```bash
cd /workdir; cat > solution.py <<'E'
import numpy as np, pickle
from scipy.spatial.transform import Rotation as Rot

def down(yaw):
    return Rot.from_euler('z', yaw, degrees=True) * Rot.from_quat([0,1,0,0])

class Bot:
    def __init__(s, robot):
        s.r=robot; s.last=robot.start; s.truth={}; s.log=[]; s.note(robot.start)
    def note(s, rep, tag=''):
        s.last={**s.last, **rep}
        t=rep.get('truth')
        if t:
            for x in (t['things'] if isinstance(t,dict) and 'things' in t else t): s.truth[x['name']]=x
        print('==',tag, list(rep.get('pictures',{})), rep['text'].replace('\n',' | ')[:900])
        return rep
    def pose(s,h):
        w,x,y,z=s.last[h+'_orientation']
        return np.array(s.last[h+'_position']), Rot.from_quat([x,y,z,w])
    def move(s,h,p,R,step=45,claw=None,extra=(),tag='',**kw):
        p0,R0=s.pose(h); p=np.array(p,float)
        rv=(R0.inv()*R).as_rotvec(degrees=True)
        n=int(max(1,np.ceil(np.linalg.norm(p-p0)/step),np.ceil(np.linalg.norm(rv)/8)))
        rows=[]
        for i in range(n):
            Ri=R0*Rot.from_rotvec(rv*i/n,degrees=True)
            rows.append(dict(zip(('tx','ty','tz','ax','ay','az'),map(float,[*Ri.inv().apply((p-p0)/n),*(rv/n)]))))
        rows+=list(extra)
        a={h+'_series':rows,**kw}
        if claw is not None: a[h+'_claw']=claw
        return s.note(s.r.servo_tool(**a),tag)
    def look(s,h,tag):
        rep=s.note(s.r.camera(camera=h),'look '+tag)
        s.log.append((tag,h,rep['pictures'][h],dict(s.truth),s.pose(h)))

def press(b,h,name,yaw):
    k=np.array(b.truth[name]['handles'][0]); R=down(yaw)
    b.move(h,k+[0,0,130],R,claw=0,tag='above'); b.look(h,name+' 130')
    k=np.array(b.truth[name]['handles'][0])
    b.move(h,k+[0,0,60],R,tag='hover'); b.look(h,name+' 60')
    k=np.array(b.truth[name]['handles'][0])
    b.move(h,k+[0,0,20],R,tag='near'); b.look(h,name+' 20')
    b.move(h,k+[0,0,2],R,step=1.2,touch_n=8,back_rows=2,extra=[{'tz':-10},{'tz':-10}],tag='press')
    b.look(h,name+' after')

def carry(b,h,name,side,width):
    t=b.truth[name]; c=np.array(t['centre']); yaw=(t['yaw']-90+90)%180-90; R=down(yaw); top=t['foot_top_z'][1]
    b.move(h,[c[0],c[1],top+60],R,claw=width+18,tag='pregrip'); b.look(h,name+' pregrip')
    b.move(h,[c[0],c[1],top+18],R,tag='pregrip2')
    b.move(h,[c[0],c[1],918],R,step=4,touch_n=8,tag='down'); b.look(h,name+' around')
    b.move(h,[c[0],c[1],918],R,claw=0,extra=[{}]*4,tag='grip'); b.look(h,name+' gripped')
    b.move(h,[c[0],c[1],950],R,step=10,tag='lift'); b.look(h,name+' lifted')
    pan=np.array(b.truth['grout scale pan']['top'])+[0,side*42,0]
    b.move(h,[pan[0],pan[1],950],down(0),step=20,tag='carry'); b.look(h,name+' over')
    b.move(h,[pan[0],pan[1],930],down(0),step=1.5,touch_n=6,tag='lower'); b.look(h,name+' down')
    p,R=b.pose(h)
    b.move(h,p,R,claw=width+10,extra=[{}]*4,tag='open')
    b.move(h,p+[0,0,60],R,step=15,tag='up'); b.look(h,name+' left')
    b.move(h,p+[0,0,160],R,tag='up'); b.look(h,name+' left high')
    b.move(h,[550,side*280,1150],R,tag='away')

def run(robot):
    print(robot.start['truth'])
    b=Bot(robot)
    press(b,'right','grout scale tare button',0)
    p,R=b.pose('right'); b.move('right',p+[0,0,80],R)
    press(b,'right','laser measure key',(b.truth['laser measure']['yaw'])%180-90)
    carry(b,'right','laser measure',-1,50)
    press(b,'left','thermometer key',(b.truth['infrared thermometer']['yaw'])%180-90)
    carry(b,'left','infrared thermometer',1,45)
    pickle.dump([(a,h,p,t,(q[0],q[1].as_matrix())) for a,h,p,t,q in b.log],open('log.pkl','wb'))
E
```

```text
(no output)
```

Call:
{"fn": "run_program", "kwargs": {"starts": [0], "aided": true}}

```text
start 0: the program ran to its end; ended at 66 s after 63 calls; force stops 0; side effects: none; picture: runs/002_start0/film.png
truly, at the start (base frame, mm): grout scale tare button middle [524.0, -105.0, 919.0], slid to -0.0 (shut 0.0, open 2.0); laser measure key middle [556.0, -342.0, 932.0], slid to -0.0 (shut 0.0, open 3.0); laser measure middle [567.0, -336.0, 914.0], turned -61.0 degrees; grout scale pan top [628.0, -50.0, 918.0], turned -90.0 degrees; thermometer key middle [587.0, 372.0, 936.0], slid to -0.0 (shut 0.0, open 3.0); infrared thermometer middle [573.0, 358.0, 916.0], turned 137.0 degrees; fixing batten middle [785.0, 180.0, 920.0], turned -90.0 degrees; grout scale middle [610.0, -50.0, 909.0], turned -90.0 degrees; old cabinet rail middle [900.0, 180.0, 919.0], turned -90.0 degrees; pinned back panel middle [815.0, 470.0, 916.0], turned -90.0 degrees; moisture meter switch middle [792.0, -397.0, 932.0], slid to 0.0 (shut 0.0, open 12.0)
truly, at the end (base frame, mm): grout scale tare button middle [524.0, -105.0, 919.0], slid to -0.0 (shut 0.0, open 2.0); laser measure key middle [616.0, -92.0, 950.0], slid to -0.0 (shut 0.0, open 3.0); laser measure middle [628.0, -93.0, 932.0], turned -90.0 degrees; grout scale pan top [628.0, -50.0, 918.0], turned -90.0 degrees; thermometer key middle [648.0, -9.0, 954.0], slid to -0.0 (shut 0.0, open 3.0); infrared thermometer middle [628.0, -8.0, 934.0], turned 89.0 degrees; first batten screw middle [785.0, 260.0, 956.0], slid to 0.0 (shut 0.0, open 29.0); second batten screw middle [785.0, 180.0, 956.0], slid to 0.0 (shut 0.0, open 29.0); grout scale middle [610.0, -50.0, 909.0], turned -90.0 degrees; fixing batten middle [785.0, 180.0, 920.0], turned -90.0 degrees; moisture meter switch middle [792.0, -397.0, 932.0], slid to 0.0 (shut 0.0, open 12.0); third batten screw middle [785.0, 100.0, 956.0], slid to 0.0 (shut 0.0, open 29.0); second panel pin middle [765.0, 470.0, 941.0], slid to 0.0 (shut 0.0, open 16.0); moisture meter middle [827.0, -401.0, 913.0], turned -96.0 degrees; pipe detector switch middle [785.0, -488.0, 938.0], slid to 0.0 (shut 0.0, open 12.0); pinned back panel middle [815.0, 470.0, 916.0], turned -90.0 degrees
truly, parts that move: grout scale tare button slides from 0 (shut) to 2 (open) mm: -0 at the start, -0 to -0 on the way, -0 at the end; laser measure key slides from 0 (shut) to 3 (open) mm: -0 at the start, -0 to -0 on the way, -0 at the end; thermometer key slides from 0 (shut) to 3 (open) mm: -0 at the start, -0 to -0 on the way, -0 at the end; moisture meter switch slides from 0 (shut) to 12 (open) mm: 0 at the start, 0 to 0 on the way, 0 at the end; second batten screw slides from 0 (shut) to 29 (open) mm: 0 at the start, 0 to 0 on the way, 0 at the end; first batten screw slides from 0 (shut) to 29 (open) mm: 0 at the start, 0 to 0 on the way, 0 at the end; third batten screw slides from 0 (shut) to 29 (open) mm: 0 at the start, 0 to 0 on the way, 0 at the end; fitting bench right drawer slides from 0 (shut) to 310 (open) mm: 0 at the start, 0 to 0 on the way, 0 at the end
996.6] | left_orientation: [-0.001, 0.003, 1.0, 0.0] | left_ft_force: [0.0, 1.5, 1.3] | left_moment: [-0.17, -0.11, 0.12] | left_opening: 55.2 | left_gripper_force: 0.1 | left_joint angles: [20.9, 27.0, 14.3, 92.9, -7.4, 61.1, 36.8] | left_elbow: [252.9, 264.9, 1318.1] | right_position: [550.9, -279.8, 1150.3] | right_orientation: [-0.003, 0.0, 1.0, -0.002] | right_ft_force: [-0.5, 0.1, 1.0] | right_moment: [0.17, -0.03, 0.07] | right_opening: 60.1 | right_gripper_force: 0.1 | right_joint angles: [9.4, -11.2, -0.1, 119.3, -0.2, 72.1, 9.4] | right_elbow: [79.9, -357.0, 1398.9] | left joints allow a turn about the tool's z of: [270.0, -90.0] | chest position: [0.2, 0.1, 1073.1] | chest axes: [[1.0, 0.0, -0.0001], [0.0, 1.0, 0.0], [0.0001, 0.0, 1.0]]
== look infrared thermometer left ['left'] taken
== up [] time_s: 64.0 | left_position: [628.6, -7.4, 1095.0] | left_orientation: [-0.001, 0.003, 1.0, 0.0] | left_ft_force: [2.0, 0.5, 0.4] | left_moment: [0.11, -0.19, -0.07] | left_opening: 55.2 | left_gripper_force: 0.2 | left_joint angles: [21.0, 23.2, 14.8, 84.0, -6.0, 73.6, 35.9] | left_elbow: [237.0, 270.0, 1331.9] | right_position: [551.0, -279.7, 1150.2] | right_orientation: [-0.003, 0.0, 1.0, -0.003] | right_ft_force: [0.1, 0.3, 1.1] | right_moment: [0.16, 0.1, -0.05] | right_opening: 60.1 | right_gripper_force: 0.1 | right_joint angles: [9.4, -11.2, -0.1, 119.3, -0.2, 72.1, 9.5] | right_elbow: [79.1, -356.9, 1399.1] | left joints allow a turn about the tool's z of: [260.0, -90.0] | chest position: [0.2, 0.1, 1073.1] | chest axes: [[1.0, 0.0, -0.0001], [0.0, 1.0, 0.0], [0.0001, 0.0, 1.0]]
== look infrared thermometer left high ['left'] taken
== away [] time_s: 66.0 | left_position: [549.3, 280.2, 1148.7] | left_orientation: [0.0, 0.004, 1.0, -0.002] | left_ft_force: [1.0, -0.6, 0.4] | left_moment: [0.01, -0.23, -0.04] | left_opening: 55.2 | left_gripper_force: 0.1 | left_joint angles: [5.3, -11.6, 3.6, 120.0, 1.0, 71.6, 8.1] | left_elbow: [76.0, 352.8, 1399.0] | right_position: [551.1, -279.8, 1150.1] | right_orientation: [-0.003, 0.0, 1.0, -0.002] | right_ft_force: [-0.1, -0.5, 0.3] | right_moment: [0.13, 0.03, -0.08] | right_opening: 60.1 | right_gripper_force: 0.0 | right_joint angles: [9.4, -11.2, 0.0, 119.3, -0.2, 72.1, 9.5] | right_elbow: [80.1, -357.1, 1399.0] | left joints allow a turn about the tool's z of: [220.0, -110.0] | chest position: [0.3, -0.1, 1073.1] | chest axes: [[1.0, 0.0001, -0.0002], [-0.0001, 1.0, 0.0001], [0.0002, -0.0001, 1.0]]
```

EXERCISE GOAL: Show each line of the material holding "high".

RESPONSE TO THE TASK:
    b.move(h,p+[0,0,160],R,tag='up'); b.look(h,name+' left high')
== look infrared thermometer left high ['left'] taken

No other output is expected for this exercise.